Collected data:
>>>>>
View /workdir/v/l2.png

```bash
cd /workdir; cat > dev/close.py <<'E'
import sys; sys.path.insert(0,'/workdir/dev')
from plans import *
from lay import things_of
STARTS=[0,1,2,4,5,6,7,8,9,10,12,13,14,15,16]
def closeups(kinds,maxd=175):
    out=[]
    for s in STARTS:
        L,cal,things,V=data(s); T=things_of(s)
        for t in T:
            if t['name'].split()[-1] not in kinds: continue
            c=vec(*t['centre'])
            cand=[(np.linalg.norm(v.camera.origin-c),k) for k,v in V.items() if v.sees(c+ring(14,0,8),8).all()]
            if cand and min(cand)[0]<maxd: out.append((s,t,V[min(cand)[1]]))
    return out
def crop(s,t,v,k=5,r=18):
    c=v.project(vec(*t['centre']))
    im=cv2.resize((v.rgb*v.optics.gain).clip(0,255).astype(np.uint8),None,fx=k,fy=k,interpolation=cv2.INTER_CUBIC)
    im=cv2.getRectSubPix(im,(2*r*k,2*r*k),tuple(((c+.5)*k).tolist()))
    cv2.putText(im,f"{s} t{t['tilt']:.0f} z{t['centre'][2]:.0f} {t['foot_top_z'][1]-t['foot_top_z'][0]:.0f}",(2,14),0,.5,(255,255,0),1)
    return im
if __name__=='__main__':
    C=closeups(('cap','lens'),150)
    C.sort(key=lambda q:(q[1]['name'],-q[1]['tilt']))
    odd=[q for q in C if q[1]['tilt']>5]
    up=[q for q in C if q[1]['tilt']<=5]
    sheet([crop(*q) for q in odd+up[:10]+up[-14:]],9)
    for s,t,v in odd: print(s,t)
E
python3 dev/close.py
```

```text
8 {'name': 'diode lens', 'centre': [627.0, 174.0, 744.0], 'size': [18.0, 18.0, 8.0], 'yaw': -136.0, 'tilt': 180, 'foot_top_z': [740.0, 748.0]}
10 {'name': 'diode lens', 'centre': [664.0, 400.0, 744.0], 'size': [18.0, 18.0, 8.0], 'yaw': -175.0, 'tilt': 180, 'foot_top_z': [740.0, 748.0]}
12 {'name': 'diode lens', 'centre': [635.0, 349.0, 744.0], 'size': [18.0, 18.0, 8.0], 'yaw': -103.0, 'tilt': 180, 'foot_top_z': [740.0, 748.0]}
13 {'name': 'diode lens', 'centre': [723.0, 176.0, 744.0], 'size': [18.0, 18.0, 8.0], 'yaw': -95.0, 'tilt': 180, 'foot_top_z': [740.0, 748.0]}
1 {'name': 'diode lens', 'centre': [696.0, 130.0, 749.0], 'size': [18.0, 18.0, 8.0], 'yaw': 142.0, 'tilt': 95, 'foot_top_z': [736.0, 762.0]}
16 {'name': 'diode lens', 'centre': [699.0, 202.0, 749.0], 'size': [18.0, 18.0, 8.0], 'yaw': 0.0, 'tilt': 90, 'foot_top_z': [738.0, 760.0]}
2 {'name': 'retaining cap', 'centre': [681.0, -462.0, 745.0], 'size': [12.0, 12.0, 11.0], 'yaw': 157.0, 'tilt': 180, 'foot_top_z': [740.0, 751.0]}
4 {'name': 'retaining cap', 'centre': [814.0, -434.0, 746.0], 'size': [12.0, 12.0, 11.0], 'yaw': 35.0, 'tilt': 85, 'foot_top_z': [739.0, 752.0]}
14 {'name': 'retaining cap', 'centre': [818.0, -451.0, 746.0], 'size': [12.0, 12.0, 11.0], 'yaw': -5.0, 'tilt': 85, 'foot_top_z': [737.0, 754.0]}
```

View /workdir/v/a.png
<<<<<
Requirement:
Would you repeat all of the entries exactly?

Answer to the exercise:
View /workdir/v/l2.png

```bash
cd /workdir; cat > dev/close.py <<'E'
import sys; sys.path.insert(0,'/workdir/dev')
from plans import *
from lay import things_of
STARTS=[0,1,2,4,5,6,7,8,9,10,12,13,14,15,16]
def closeups(kinds,maxd=175):
    out=[]
    for s in STARTS:
        L,cal,things,V=data(s); T=things_of(s)
        for t in T:
            if t['name'].split()[-1] not in kinds: continue
            c=vec(*t['centre'])
            cand=[(np.linalg.norm(v.camera.origin-c),k) for k,v in V.items() if v.sees(c+ring(14,0,8),8).all()]
            if cand and min(cand)[0]<maxd: out.append((s,t,V[min(cand)[1]]))
    return out
def crop(s,t,v,k=5,r=18):
    c=v.project(vec(*t['centre']))
    im=cv2.resize((v.rgb*v.optics.gain).clip(0,255).astype(np.uint8),None,fx=k,fy=k,interpolation=cv2.INTER_CUBIC)
    im=cv2.getRectSubPix(im,(2*r*k,2*r*k),tuple(((c+.5)*k).tolist()))
    cv2.putText(im,f"{s} t{t['tilt']:.0f} z{t['centre'][2]:.0f} {t['foot_top_z'][1]-t['foot_top_z'][0]:.0f}",(2,14),0,.5,(255,255,0),1)
    return im
if __name__=='__main__':
    C=closeups(('cap','lens'),150)
    C.sort(key=lambda q:(q[1]['name'],-q[1]['tilt']))
    odd=[q for q in C if q[1]['tilt']>5]
    up=[q for q in C if q[1]['tilt']<=5]
    sheet([crop(*q) for q in odd+up[:10]+up[-14:]],9)
    for s,t,v in odd: print(s,t)
E
python3 dev/close.py
```

```text
8 {'name': 'diode lens', 'centre': [627.0, 174.0, 744.0], 'size': [18.0, 18.0, 8.0], 'yaw': -136.0, 'tilt': 180, 'foot_top_z': [740.0, 748.0]}
10 {'name': 'diode lens', 'centre': [664.0, 400.0, 744.0], 'size': [18.0, 18.0, 8.0], 'yaw': -175.0, 'tilt': 180, 'foot_top_z': [740.0, 748.0]}
12 {'name': 'diode lens', 'centre': [635.0, 349.0, 744.0], 'size': [18.0, 18.0, 8.0], 'yaw': -103.0, 'tilt': 180, 'foot_top_z': [740.0, 748.0]}
13 {'name': 'diode lens', 'centre': [723.0, 176.0, 744.0], 'size': [18.0, 18.0, 8.0], 'yaw': -95.0, 'tilt': 180, 'foot_top_z': [740.0, 748.0]}
1 {'name': 'diode lens', 'centre': [696.0, 130.0, 749.0], 'size': [18.0, 18.0, 8.0], 'yaw': 142.0, 'tilt': 95, 'foot_top_z': [736.0, 762.0]}
16 {'name': 'diode lens', 'centre': [699.0, 202.0, 749.0], 'size': [18.0, 18.0, 8.0], 'yaw': 0.0, 'tilt': 90, 'foot_top_z': [738.0, 760.0]}
2 {'name': 'retaining cap', 'centre': [681.0, -462.0, 745.0], 'size': [12.0, 12.0, 11.0], 'yaw': 157.0, 'tilt': 180, 'foot_top_z': [740.0, 751.0]}
4 {'name': 'retaining cap', 'centre': [814.0, -434.0, 746.0], 'size': [12.0, 12.0, 11.0], 'yaw': 35.0, 'tilt': 85, 'foot_top_z': [739.0, 752.0]}
14 {'name': 'retaining cap', 'centre': [818.0, -451.0, 746.0], 'size': [12.0, 12.0, 11.0], 'yaw': -5.0, 'tilt': 85, 'foot_top_z': [737.0, 754.0]}
```

View /workdir/v/a.png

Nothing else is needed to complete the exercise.